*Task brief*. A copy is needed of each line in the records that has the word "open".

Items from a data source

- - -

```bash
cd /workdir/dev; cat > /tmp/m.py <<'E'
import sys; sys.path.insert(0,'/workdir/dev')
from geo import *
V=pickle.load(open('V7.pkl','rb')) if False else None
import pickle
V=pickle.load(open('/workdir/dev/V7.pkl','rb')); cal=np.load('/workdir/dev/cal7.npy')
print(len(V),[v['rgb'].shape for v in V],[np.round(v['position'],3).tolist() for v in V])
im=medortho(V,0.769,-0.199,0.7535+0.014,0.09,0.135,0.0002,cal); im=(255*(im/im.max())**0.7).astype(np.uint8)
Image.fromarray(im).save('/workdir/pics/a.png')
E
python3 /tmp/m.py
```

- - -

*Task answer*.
V=pickle.load(open('V7.pkl','rb')) if False else None
V=pickle.load(open('/workdir/dev/V7.pkl','rb')); cal=np.load('/workdir/dev/cal7.npy')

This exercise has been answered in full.